We live in a therapeutic age. One way we see this is in the heightened focus on inner health and wellness. More and more people are motivated toward living balanced and whole lives. This has had valuable outcomes. One of those outcomes is that it has led people to recognize the need to nourish their mental and spiritual condition. Conversations about the need for mindfulness, meditation, and reflection for internal health are common themes of workshops, news articles, blog posts, and tweets.
Secular modalities embolden people to find the source of healing from within where the journey for wholeness concludes in the self. The desire people have to focus attention on mental and emotional stability is understandable. However, the world’s approaches have an orientation for restoration that come through self-actualization. While the conclusion is flawed the pursuit of internal health is not.
Christians should pursue things that lead to human flourishing but the pursuit must have a different orientation than that of secular models. Christians realize that part of understanding true health must include internal wellness. Despite the reality that the body may have ailments a person can still thrive. This is especially true in regard to spiritual wellness. Internal steadiness comes from orienting our lives to our Creator not ourselves.
With that said, methods utilized by the secular world do not have to lead to the faulty conclusion reached by mainstream health and wellness coaches. Some of the methods, in fact, are tools Christians can and should use. This is because some of these methods are in line with both how God has created us and how God has called us to live well. Two of those tools are mindfulness and meditation
Mindfulness mostly refers to a focus on the present moment in a way that acknowledges how the moment is impacting you mentally, emotionally, and physically. It is the focusing of your thoughts on a reality in front of you or. Mindfulness simply notices and intentionally recognizes how things effect you.
Meditation is thinking. When a person meditates they are focusing their thoughts on a particular subject. It is likely that you were meditating the last time you sat at a long red light. The last time you had a decision to make you likely meditated on the subject before making a decision. You thought about all the possible consequences of the idea. Meditation is not the suppression of rational thought it is a practice of focused thought.
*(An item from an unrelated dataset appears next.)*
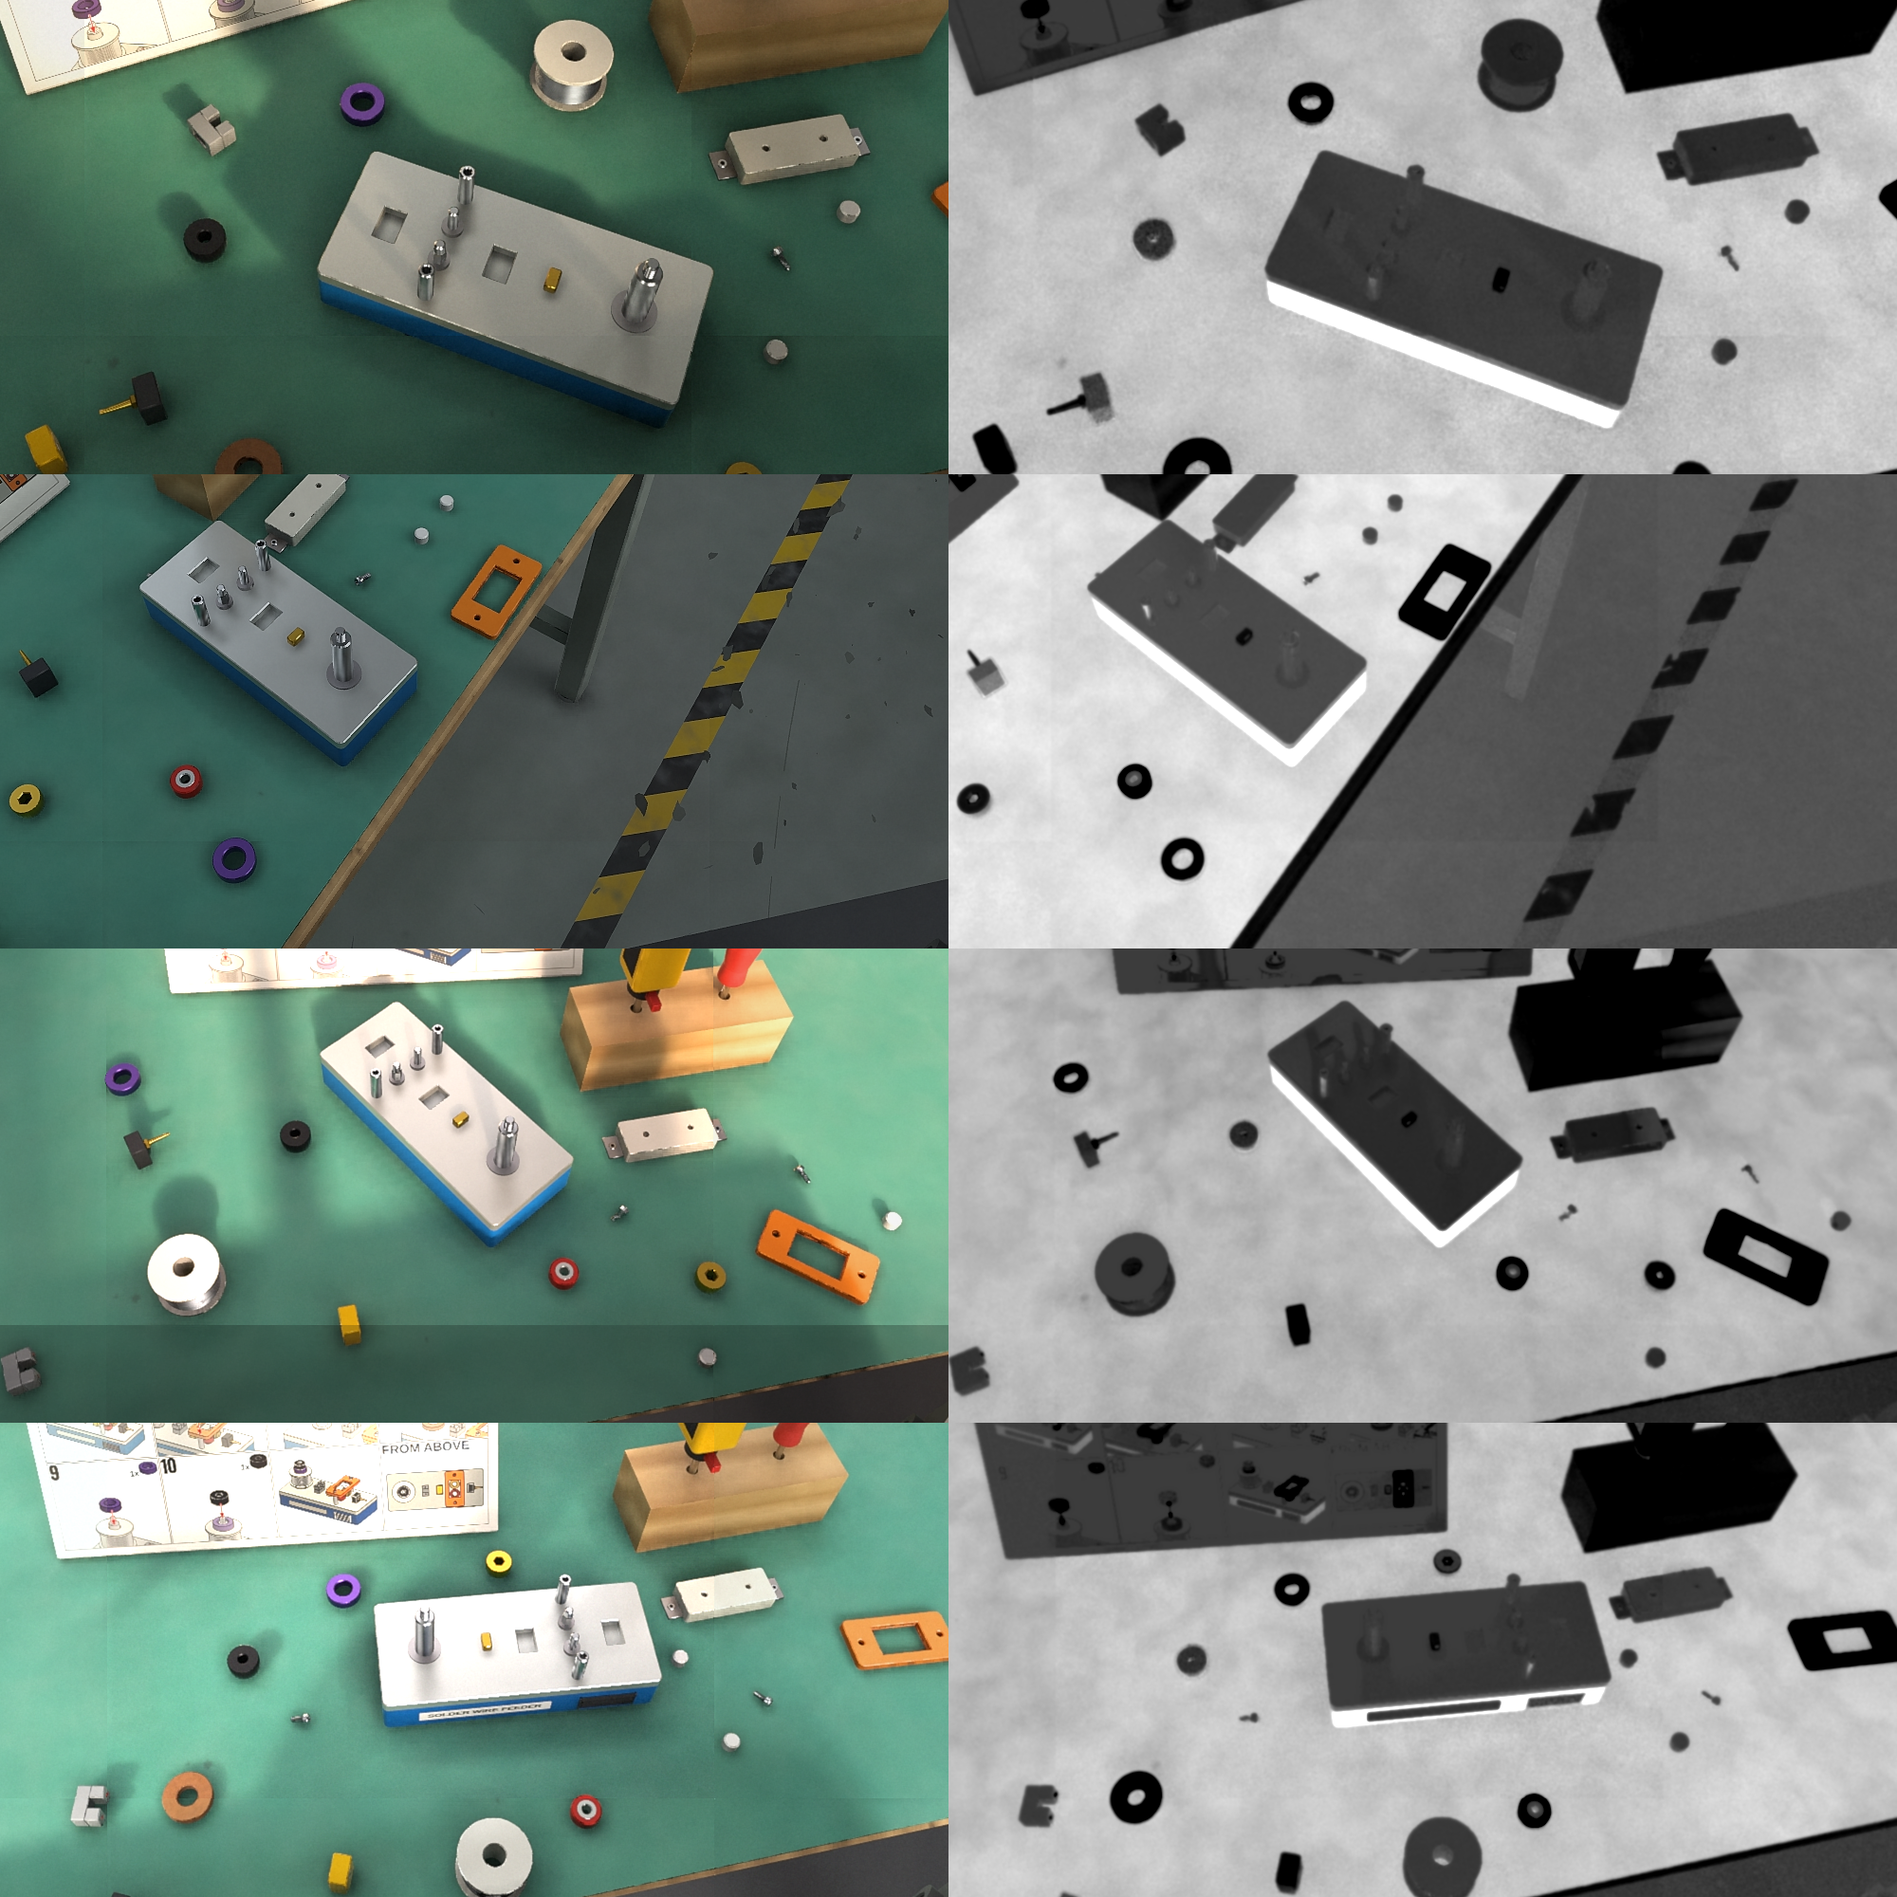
While secular definitions may vary, believers can consider mindfulness and meditation as simply noticing and thinking.
In effort to better understand how these two things can help believers we will look at each in turn with an emphasis on how believers can use these tools in a way that honors God and encourages spiritual health and well being.
For this blog we will look at mindfulness. Mindfulness that leads to spiritual health is an intentional directing of the mind toward truth and noticing how you are impacted by your focused thought.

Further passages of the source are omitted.